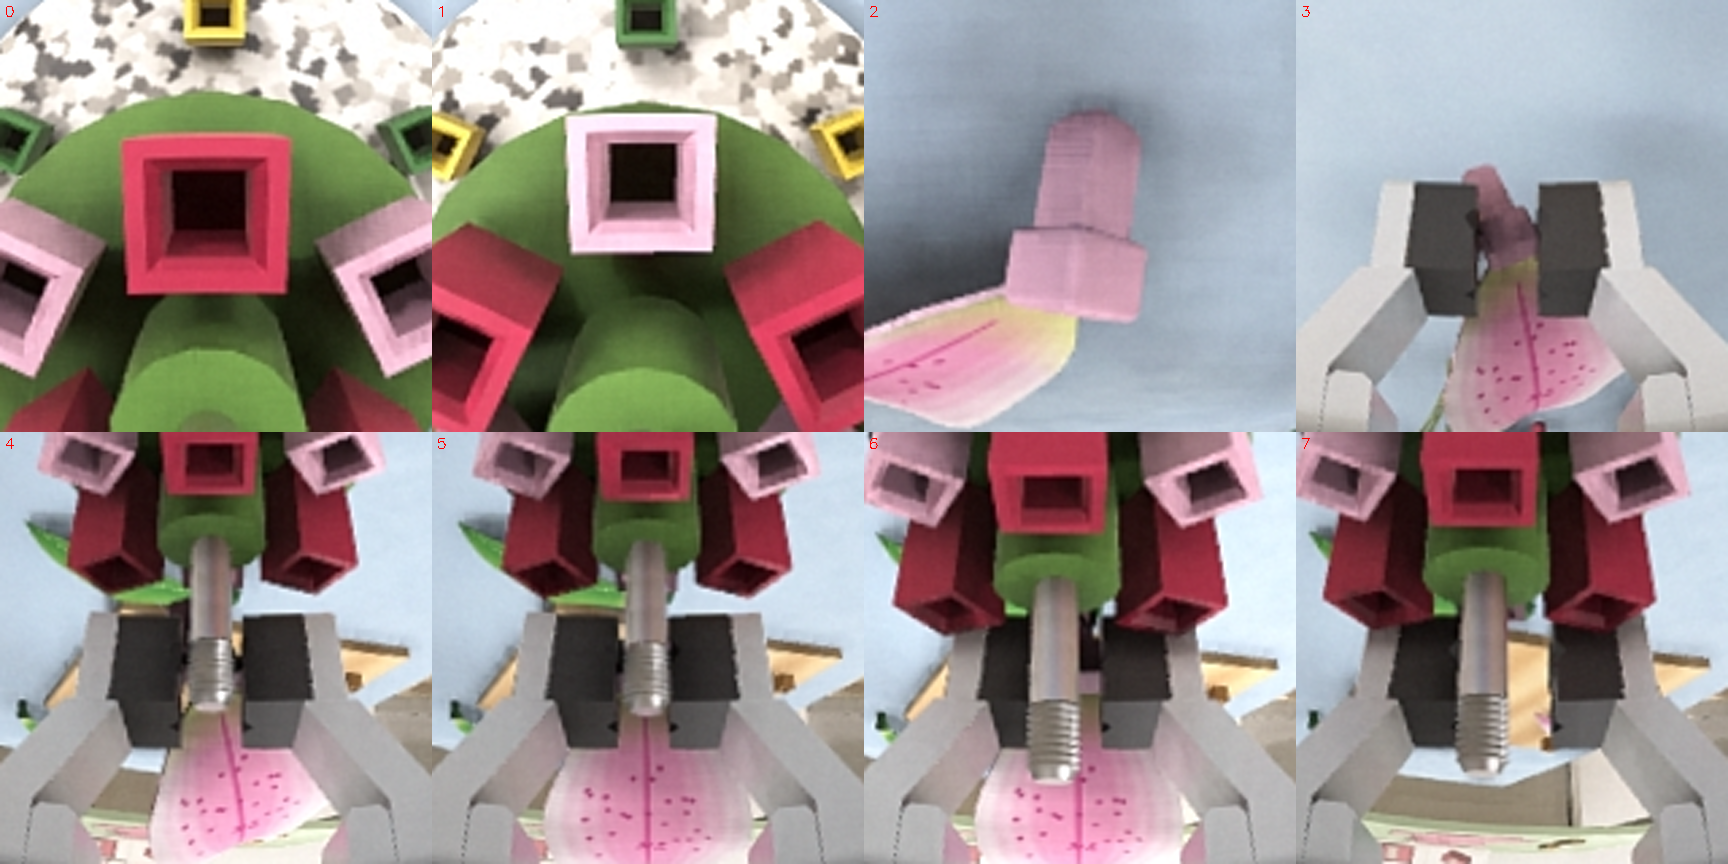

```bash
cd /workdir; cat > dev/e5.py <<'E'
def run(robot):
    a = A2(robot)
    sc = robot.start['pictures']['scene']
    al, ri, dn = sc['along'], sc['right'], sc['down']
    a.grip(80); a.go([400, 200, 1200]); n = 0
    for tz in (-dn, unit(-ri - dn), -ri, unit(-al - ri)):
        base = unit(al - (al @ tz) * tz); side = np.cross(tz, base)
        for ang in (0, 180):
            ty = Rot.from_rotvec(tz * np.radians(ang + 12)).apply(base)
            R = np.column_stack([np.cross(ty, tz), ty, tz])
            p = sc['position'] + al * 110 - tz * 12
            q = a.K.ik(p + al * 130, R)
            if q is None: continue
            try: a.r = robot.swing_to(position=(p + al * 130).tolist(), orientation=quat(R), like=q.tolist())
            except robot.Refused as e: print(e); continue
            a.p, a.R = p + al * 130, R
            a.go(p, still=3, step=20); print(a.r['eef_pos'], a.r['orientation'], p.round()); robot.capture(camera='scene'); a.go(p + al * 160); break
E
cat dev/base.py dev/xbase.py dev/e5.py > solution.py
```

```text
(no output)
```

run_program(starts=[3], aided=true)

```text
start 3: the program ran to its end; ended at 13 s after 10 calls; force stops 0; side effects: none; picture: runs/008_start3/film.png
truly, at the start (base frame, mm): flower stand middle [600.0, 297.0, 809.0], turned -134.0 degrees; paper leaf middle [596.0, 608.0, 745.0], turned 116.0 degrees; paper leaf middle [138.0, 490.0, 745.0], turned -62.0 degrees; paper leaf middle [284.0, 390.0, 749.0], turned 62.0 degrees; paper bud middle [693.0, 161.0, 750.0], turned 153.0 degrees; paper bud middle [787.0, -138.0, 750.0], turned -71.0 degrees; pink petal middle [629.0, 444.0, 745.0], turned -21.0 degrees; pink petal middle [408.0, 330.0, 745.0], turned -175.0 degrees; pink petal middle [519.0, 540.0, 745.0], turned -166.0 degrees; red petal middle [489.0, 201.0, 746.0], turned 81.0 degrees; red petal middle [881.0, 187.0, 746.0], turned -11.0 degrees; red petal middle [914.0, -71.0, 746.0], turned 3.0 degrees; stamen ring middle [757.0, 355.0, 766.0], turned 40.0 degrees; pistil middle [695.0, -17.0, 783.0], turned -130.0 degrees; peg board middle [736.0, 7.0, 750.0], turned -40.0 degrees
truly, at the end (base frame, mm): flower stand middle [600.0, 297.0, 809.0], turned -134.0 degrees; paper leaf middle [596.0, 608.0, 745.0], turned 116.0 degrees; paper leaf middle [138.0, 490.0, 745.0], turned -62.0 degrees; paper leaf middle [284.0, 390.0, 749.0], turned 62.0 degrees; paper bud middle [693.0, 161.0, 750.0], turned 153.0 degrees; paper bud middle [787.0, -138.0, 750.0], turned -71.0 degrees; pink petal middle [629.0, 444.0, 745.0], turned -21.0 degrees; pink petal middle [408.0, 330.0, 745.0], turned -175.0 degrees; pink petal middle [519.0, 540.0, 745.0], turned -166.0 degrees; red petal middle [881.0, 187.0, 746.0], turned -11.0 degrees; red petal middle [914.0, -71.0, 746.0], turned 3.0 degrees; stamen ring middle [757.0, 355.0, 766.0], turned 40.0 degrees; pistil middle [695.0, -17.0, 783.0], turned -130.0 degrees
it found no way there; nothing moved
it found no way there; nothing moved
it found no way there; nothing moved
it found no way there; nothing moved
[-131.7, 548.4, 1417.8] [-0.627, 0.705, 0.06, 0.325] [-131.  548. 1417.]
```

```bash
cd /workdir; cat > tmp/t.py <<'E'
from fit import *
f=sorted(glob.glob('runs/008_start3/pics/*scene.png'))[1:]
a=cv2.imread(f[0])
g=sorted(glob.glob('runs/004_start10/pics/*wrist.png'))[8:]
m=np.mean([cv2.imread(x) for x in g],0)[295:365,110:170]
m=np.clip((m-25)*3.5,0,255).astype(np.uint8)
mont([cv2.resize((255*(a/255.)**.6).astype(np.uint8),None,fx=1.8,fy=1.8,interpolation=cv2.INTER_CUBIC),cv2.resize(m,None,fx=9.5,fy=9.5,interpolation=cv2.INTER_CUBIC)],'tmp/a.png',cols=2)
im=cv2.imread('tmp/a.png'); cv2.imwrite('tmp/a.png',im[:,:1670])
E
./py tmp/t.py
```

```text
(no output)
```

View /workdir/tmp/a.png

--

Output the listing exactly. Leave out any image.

```bash
cd /workdir; cat > dev/e5.py <<'E'
def run(robot):
    a = A2(robot)
    sc = robot.start['pictures']['scene']
    al, ri, dn = sc['along'], sc['right'], sc['down']
    a.grip(80); a.go([400, 200, 1200]); n = 0
    for tz in (-dn, unit(-ri - dn), -ri, unit(-al - ri)):
        base = unit(al - (al @ tz) * tz); side = np.cross(tz, base)
        for ang in (0, 180):
            ty = Rot.from_rotvec(tz * np.radians(ang + 12)).apply(base)
            R = np.column_stack([np.cross(ty, tz), ty, tz])
            p = sc['position'] + al * 110 - tz * 12
            q = a.K.ik(p + al * 130, R)
            if q is None: continue
            try: a.r = robot.swing_to(position=(p + al * 130).tolist(), orientation=quat(R), like=q.tolist())
            except robot.Refused as e: print(e); continue
            a.p, a.R = p + al * 130, R
            a.go(p, still=3, step=20); print(a.r['eef_pos'], a.r['orientation'], p.round()); robot.capture(camera='scene'); a.go(p + al * 160); break
E
cat dev/base.py dev/xbase.py dev/e5.py > solution.py
```

```text
(no output)
```

run_program(starts=[3], aided=true)

```text
start 3: the program ran to its end; ended at 13 s after 10 calls; force stops 0; side effects: none; picture: runs/008_start3/film.png
truly, at the start (base frame, mm): flower stand middle [600.0, 297.0, 809.0], turned -134.0 degrees; paper leaf middle [596.0, 608.0, 745.0], turned 116.0 degrees; paper leaf middle [138.0, 490.0, 745.0], turned -62.0 degrees; paper leaf middle [284.0, 390.0, 749.0], turned 62.0 degrees; paper bud middle [693.0, 161.0, 750.0], turned 153.0 degrees; paper bud middle [787.0, -138.0, 750.0], turned -71.0 degrees; pink petal middle [629.0, 444.0, 745.0], turned -21.0 degrees; pink petal middle [408.0, 330.0, 745.0], turned -175.0 degrees; pink petal middle [519.0, 540.0, 745.0], turned -166.0 degrees; red petal middle [489.0, 201.0, 746.0], turned 81.0 degrees; red petal middle [881.0, 187.0, 746.0], turned -11.0 degrees; red petal middle [914.0, -71.0, 746.0], turned 3.0 degrees; stamen ring middle [757.0, 355.0, 766.0], turned 40.0 degrees; pistil middle [695.0, -17.0, 783.0], turned -130.0 degrees; peg board middle [736.0, 7.0, 750.0], turned -40.0 degrees
truly, at the end (base frame, mm): flower stand middle [600.0, 297.0, 809.0], turned -134.0 degrees; paper leaf middle [596.0, 608.0, 745.0], turned 116.0 degrees; paper leaf middle [138.0, 490.0, 745.0], turned -62.0 degrees; paper leaf middle [284.0, 390.0, 749.0], turned 62.0 degrees; paper bud middle [693.0, 161.0, 750.0], turned 153.0 degrees; paper bud middle [787.0, -138.0, 750.0], turned -71.0 degrees; pink petal middle [629.0, 444.0, 745.0], turned -21.0 degrees; pink petal middle [408.0, 330.0, 745.0], turned -175.0 degrees; pink petal middle [519.0, 540.0, 745.0], turned -166.0 degrees; red petal middle [881.0, 187.0, 746.0], turned -11.0 degrees; red petal middle [914.0, -71.0, 746.0], turned 3.0 degrees; stamen ring middle [757.0, 355.0, 766.0], turned 40.0 degrees; pistil middle [695.0, -17.0, 783.0], turned -130.0 degrees
it found no way there; nothing moved
it found no way there; nothing moved
it found no way there; nothing moved
it found no way there; nothing moved
[-131.7, 548.4, 1417.8] [-0.627, 0.705, 0.06, 0.325] [-131.  548. 1417.]
```

```bash
cd /workdir; cat > tmp/t.py <<'E'
from fit import *
f=sorted(glob.glob('runs/008_start3/pics/*scene.png'))[1:]
a=cv2.imread(f[0])
g=sorted(glob.glob('runs/004_start10/pics/*wrist.png'))[8:]
m=np.mean([cv2.imread(x) for x in g],0)[295:365,110:170]
m=np.clip((m-25)*3.5,0,255).astype(np.uint8)
mont([cv2.resize((255*(a/255.)**.6).astype(np.uint8),None,fx=1.8,fy=1.8,interpolation=cv2.INTER_CUBIC),cv2.resize(m,None,fx=9.5,fy=9.5,interpolation=cv2.INTER_CUBIC)],'tmp/a.png',cols=2)
im=cv2.imread('tmp/a.png'); cv2.imwrite('tmp/a.png',im[:,:1670])
E
./py tmp/t.py
```

```text
(no output)
```

View /workdir/tmp/a.png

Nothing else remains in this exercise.